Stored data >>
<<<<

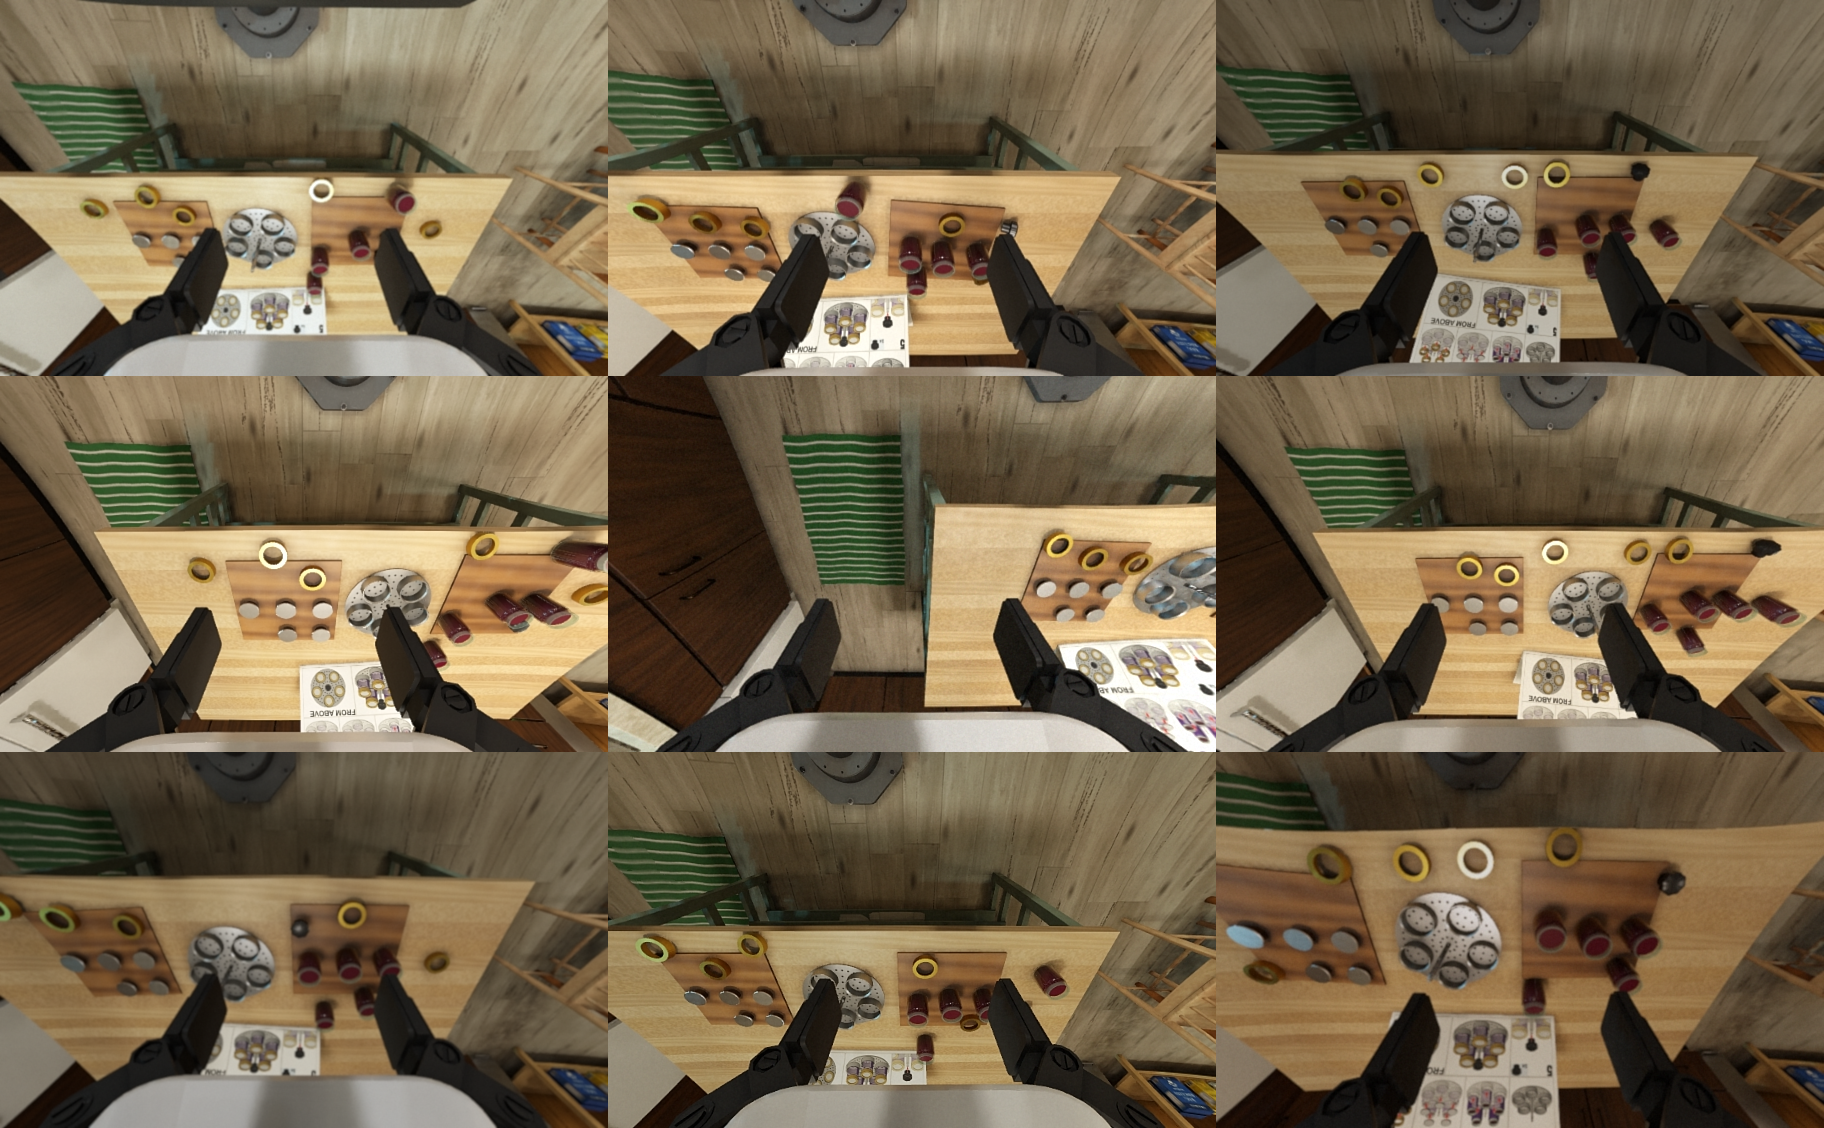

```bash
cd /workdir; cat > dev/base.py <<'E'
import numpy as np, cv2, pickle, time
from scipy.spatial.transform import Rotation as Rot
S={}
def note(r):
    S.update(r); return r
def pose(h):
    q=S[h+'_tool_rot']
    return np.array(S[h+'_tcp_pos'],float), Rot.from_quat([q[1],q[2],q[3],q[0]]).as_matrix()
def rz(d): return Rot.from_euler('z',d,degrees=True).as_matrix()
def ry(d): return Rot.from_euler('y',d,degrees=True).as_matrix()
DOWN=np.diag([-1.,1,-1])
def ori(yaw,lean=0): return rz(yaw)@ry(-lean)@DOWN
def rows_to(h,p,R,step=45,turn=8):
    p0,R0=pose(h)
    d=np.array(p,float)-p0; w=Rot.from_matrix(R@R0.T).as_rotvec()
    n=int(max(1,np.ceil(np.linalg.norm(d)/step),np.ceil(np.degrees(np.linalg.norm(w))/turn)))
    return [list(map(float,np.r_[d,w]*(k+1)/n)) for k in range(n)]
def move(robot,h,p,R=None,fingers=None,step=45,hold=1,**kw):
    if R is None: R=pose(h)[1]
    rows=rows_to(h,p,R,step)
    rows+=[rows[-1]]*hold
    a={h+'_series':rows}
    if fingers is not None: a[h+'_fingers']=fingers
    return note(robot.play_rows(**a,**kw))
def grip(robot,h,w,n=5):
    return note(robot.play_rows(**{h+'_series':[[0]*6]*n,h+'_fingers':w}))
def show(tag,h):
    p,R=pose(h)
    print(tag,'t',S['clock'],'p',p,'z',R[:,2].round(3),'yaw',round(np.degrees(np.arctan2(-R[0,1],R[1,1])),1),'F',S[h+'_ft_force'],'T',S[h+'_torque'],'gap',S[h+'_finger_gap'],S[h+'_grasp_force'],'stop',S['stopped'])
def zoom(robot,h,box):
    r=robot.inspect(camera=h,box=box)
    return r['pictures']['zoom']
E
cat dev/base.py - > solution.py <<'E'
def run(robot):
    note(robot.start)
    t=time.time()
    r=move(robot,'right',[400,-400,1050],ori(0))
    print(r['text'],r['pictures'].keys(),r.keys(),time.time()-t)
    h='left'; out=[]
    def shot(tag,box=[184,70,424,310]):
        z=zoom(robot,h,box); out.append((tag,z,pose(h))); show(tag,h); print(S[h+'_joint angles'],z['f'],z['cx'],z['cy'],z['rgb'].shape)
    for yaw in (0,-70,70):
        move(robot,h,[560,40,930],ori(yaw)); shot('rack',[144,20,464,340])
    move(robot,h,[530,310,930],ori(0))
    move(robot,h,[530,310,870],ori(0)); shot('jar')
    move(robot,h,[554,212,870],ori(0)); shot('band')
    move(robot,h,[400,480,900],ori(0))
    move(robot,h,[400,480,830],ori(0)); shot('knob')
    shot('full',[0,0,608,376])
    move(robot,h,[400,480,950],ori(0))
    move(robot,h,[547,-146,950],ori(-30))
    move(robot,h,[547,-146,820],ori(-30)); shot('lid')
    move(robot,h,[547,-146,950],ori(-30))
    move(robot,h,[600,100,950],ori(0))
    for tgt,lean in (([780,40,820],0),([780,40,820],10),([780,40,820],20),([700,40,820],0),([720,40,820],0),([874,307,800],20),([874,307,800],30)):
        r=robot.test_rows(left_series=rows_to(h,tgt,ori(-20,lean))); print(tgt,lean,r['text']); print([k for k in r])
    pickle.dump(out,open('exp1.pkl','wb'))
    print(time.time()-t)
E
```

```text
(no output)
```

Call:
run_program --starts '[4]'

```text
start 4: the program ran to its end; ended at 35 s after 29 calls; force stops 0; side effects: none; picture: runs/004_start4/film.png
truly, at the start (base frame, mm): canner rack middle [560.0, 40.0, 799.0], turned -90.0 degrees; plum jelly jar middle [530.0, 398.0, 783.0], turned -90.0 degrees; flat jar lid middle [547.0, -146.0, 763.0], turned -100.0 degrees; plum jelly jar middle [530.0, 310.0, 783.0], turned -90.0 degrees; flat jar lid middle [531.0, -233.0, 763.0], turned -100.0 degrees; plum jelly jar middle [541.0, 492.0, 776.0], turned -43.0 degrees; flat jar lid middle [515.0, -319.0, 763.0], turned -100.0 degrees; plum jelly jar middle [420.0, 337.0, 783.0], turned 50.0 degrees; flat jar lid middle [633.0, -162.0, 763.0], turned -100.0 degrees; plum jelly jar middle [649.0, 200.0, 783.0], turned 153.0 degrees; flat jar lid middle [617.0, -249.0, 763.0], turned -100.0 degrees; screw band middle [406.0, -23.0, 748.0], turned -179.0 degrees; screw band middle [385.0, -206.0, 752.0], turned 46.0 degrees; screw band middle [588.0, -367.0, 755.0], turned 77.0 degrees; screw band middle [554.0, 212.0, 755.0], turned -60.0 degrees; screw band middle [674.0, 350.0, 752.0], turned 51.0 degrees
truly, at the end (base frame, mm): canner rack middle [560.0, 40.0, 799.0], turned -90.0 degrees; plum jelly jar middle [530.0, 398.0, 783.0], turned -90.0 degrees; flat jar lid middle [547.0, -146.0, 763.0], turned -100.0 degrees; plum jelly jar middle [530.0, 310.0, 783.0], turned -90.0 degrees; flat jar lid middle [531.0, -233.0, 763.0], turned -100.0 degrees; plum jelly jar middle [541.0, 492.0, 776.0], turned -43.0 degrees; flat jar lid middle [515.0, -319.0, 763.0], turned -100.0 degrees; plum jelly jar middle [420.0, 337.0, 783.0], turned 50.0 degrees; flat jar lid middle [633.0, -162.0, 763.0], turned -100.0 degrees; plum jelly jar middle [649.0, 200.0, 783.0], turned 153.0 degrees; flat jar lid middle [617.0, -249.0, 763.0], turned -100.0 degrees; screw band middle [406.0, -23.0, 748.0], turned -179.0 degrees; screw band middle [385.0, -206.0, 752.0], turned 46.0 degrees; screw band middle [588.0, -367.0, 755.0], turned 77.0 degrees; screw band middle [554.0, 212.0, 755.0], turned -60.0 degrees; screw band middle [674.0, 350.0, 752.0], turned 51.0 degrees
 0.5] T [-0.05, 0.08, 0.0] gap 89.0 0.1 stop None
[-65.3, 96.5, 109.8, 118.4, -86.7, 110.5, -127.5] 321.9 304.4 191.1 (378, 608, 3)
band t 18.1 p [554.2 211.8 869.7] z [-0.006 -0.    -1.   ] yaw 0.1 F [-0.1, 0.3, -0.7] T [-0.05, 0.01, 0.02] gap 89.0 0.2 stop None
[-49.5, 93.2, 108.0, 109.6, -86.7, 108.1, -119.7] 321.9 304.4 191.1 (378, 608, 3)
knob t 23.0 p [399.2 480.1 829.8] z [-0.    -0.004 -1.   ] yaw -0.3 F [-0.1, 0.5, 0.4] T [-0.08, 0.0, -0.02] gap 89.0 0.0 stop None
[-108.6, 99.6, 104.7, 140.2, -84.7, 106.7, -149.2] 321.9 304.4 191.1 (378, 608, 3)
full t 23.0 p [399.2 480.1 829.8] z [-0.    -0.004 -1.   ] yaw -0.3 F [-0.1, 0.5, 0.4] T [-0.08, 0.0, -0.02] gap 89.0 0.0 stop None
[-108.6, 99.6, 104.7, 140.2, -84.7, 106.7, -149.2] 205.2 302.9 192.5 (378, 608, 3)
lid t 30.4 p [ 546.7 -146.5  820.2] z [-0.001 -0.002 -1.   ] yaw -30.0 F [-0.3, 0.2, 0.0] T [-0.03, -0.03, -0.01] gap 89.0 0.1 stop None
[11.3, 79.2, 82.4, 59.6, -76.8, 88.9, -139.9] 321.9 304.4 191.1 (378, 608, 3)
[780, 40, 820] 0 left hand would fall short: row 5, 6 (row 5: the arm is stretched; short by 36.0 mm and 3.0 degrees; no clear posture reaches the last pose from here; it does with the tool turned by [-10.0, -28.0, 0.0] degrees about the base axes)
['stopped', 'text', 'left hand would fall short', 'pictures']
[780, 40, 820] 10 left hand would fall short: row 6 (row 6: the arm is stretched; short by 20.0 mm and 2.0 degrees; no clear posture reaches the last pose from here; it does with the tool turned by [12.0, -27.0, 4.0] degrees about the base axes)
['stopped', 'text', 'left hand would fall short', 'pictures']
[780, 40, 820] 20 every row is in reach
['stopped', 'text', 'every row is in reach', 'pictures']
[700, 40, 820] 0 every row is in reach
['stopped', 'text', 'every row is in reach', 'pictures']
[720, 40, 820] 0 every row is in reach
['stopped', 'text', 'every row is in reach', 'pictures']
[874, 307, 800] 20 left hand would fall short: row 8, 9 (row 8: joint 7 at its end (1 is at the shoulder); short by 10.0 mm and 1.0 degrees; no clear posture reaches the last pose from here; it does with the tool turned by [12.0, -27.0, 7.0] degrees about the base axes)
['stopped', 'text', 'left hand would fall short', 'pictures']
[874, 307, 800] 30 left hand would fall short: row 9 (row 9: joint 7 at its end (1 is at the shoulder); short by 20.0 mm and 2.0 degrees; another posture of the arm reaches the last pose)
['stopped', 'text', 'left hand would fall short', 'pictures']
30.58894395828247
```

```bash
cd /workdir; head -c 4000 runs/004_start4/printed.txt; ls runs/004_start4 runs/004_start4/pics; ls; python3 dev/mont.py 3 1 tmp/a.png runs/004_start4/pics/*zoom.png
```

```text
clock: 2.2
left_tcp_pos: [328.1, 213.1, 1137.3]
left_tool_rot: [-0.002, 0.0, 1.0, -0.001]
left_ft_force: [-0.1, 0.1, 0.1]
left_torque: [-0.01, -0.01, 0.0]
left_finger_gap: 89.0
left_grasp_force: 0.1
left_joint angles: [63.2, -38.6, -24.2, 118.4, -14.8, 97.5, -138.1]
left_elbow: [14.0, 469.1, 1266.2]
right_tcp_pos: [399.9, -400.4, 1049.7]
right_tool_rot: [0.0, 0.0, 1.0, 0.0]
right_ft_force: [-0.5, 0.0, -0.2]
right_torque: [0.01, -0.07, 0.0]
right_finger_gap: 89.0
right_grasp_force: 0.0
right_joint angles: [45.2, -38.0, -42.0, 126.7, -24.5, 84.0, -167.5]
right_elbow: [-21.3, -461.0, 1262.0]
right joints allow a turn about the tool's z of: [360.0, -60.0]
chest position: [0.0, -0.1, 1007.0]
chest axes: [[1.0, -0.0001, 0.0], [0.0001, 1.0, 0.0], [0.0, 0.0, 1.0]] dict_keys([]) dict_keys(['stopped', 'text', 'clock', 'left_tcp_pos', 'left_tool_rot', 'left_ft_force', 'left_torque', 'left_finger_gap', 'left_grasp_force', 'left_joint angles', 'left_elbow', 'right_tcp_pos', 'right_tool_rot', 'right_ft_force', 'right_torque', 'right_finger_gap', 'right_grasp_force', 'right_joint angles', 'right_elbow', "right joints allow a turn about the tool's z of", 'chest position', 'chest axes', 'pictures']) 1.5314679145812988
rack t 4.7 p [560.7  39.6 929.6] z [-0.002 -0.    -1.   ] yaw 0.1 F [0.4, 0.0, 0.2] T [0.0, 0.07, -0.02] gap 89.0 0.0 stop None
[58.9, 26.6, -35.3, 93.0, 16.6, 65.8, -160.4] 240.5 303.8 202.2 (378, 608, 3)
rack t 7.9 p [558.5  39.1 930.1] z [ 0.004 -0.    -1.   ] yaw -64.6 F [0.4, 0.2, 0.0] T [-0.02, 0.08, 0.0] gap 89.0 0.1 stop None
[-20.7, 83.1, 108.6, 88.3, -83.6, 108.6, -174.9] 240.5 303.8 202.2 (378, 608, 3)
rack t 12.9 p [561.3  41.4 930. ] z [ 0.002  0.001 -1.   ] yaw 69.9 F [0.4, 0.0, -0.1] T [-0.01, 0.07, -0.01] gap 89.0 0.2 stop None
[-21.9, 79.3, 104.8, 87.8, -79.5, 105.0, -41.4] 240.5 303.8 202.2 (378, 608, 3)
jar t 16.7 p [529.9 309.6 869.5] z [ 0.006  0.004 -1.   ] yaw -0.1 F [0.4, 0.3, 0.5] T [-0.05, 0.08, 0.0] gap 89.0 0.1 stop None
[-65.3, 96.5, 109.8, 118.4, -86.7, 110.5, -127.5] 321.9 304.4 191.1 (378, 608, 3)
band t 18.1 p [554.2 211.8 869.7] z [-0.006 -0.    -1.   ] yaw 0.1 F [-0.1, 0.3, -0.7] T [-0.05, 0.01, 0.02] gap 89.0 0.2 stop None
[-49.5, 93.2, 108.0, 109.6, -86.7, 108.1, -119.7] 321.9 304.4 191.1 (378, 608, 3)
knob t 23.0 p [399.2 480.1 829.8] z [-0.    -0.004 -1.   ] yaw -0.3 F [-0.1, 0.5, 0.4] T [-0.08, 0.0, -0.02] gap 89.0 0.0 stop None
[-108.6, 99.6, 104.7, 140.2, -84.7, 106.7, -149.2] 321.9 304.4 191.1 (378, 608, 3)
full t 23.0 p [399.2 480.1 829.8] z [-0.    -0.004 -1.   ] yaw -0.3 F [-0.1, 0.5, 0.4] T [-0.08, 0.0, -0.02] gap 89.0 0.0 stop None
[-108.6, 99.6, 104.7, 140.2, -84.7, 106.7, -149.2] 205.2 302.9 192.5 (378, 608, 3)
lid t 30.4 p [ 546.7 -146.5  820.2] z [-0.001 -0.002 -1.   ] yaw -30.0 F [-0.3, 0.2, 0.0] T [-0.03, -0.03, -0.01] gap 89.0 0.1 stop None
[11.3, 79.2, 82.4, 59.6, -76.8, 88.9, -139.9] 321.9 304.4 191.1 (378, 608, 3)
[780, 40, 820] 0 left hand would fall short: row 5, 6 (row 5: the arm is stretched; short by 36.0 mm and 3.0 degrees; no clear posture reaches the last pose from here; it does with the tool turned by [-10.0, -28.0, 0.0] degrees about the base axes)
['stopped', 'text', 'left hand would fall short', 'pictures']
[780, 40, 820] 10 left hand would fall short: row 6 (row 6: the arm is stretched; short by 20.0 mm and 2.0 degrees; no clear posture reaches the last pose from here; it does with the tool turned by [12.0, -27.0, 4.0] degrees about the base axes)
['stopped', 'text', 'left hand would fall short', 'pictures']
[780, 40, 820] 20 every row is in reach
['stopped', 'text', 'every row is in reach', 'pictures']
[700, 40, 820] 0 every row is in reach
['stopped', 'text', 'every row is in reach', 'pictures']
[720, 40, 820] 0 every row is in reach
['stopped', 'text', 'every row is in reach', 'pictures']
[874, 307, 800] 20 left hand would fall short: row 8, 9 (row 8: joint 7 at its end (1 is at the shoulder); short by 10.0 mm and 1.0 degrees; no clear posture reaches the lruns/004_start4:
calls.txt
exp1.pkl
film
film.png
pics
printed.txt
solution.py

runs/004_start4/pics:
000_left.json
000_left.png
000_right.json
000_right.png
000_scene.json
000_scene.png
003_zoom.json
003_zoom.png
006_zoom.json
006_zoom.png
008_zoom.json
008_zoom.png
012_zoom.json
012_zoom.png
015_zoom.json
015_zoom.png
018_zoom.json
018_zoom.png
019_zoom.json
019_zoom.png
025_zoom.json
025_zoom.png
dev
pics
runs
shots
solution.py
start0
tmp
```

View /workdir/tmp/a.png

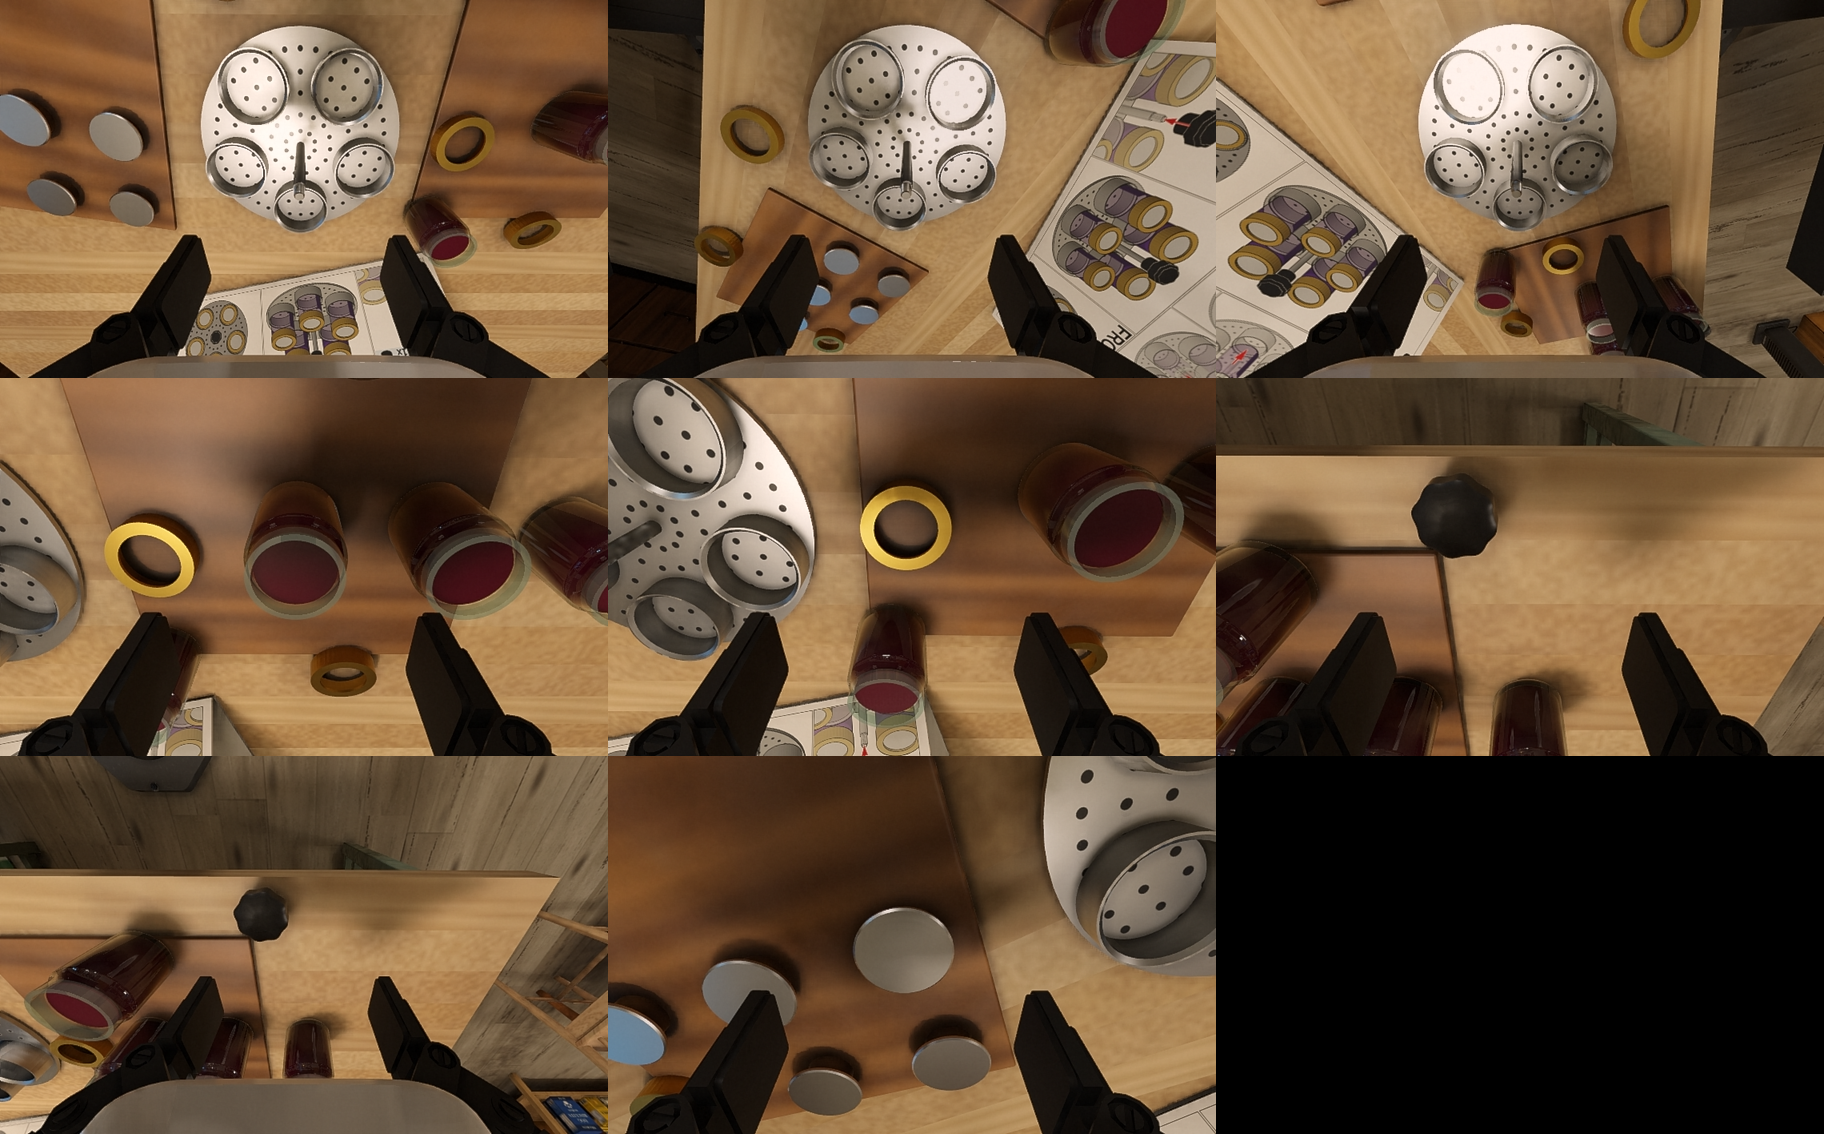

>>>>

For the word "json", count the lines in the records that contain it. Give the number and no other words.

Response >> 11